Après plusieurs visionnages, là où je trouvais la narration expérimentale, patchwork, je l'appréhende maintenant comme un tout cohérent, organique, à la fois en poupées russes, en structure parallèle et en boucle. Le contexte historique d'abord, l'aspect mythologique/homérique ensuite (à la fois toile de fond et matière première de cet opéra rock), la rupture révolutionnaire du Nô, l'ascension d'un musical band débutant dans l'espace intimiste d'un pont pour finir en orgie scénique mainsteam, une histoire de transmission filiale refusée et de revanche réincarnée, une amitié à la fois pleine d'altérité et d'égoïsme... Le tout tissé dans un train d'union de 600 ans qui vient se conclure dans un final sombre, ou plutôt s'ouvrir vers une immortalité où chant et danse demeureront éternels.

BNK
26/11/2022 à 16:55

J'ai eu la chance de le voir (seulement 2 séances à Nice...), j'ai beaucoup aimé !
Le film se retient un peu pendant les 40 premières minutes mais dès qu'il lâche la bride c'est un spectacle fou, inventif et étonnant.

ano
26/11/2022 à 12:44

Un véritable ovni dans le paysage de l'animation. La direction artistique est de toute beauté, avec des visuels onirique qui impriment la rétine. La proposition d'un opéra rock anachronique fonctionne à merveille même si certaines séquances trainent en longueur et se répètent un peu.
Finalement on est plus touché par l'expérience visuelle et sensorielle que par l'histoire conté ou les personnages en eux-même.

LOV
23/11/2022 à 19:30

Graphisme stratospherique, emprunts choregraphiques a Mickael Jackson, emprunts musicaux a Queen, la transition entre theatre Noh et Shintoisme est un chef d'oeuvre animé, un pur bijou hors norme d'animation japonaise.
Deux spectateurs seulement dans la salle, c'est injuste...il faut sortir du referentiel a la "mord-moi-le-noeud" vehicule via la teloche !!!

Jeremy TAK
21/11/2022 à 18:55

Bonjour, juste une petite correction : la première série de Yuasa c'est Kemonozume en 2006 et non Ping Pong ;)
Pas de séances prévues chez moi pour Inu-Oh , la tristesse T_T

Loozap
19/11/2022 à 02:22

J'aime trop le concept

GTB
17/11/2022 à 14:23

Bon je ne fais aucune illusion, ce film ne sera pas en salles près de chez moi...mais il est clairement sur ma liste et dès sa dispo en VOD je me jetterai dessus.

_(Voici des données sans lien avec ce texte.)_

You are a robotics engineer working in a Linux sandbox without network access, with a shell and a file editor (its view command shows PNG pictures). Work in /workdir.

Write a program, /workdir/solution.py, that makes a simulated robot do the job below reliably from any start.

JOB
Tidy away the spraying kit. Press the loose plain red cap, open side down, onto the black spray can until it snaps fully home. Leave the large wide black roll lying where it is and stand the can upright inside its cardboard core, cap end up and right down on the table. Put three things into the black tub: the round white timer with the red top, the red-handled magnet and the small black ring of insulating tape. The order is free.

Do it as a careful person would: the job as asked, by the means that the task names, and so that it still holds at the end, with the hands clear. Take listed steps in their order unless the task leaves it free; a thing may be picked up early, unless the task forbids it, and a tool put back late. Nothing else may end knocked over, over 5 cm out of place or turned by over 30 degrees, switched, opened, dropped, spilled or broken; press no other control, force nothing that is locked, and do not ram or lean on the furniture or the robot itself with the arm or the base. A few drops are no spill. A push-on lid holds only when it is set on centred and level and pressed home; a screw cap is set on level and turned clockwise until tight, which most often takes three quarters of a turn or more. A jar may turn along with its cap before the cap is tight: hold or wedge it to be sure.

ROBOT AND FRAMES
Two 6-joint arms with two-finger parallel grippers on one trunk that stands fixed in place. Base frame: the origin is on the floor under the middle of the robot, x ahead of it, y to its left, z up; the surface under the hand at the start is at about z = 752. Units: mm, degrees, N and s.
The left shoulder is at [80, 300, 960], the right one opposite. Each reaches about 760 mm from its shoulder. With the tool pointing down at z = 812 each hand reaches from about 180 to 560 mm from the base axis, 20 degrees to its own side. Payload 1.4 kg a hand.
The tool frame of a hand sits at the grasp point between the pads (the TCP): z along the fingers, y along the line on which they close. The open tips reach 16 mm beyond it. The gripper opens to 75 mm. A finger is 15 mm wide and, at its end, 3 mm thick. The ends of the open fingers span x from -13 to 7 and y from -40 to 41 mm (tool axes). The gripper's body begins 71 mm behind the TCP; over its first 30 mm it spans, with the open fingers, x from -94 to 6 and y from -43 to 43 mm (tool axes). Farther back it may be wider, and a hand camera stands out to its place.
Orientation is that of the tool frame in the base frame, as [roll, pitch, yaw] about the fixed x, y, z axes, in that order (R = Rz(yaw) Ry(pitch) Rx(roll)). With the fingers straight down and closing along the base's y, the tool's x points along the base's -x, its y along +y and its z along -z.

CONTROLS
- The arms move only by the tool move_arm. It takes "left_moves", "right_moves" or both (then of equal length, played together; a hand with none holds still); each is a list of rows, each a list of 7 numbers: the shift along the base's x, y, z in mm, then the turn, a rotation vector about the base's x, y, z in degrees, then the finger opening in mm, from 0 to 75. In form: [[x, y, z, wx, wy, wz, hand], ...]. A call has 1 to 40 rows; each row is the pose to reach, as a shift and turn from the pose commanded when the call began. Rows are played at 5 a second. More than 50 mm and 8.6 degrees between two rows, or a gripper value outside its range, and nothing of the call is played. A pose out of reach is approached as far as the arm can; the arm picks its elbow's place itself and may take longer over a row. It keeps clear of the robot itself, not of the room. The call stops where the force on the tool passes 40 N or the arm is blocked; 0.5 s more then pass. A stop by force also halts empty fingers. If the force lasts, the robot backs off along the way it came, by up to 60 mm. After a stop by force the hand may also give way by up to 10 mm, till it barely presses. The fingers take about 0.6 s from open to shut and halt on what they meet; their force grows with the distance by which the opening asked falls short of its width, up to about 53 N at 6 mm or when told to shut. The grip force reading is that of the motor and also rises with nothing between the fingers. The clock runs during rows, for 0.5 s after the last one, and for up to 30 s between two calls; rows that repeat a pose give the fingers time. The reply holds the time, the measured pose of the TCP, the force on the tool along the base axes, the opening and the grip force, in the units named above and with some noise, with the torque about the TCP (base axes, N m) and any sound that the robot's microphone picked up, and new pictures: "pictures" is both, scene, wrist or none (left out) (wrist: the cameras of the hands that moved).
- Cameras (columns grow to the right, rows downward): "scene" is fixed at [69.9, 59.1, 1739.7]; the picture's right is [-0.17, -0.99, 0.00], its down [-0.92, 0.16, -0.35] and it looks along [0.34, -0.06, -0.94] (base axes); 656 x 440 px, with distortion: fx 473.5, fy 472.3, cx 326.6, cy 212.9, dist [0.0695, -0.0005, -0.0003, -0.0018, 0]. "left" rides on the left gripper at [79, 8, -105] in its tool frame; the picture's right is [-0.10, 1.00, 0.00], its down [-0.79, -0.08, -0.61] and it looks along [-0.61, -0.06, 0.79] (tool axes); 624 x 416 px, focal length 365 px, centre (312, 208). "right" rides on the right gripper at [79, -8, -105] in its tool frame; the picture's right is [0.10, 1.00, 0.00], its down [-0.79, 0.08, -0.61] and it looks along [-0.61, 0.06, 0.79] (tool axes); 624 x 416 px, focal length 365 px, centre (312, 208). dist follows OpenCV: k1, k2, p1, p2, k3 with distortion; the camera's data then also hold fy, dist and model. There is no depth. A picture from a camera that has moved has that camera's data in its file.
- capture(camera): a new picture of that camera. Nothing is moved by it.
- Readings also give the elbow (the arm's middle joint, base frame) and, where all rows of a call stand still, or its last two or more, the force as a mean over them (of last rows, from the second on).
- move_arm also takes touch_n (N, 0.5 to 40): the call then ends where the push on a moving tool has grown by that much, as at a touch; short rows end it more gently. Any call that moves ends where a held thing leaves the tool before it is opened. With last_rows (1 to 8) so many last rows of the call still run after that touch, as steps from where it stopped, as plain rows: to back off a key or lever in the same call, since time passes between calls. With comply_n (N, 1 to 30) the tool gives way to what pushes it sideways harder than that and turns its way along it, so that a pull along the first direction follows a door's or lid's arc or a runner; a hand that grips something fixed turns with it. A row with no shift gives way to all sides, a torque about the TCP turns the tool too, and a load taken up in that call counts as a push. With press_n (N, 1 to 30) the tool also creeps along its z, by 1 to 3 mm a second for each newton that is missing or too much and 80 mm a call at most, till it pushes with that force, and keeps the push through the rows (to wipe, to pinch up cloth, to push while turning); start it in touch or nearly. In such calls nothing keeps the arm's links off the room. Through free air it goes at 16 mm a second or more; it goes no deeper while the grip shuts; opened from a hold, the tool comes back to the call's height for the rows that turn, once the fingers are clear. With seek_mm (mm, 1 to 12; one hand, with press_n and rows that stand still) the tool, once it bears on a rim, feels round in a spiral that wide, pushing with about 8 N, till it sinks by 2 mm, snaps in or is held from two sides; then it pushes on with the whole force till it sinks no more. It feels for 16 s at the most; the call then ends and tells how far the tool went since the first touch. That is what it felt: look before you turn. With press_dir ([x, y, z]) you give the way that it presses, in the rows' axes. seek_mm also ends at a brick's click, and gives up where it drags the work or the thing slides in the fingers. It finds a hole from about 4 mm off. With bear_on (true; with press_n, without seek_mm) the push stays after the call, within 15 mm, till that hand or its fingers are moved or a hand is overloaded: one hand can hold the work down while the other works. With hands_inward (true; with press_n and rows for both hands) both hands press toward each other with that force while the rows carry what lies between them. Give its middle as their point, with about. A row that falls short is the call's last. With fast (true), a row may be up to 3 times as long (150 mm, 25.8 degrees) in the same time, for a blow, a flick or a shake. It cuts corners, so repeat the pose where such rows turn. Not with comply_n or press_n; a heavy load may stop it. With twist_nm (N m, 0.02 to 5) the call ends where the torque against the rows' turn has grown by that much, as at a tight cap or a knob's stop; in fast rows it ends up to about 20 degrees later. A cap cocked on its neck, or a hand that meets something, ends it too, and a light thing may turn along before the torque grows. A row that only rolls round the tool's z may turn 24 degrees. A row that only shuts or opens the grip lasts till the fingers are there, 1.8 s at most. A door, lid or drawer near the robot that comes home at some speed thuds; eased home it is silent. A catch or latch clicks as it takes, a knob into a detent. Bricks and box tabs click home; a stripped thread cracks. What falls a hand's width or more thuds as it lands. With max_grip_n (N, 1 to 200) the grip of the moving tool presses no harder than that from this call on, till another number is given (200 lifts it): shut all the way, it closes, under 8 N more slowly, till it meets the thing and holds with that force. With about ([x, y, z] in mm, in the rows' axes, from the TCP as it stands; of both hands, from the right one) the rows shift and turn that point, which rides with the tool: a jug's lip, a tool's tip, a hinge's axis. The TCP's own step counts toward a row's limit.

"Ce dernier cultive par ailleurs une singularité remarquable dans le paysage actuel qui tend à s'uniformiser ou s'aseptiser"

Hm, je tempérerais ce constat. C'est pas plus le cas qu'avant. On a même des propositions visuelles très hétéroclites je trouve, et on reconnaît aisément la patte de Shinkai et des autres. Mais il est vrai que c'est pas aussi varié qu'en série anime, et qu'on ne trouve plus vraiment des approches/ des pattes comme celles des auteurs cités. Le cinéma de Satoshi Kon c'est quelque chose qu'on ne voit plus vraiment aujourd'hui, personne n'est sur ce terrain là.
Sinon dans les noms de la relève j'ajouterai Naoko Yamada qui apporte une sensibilité singulière à ses films.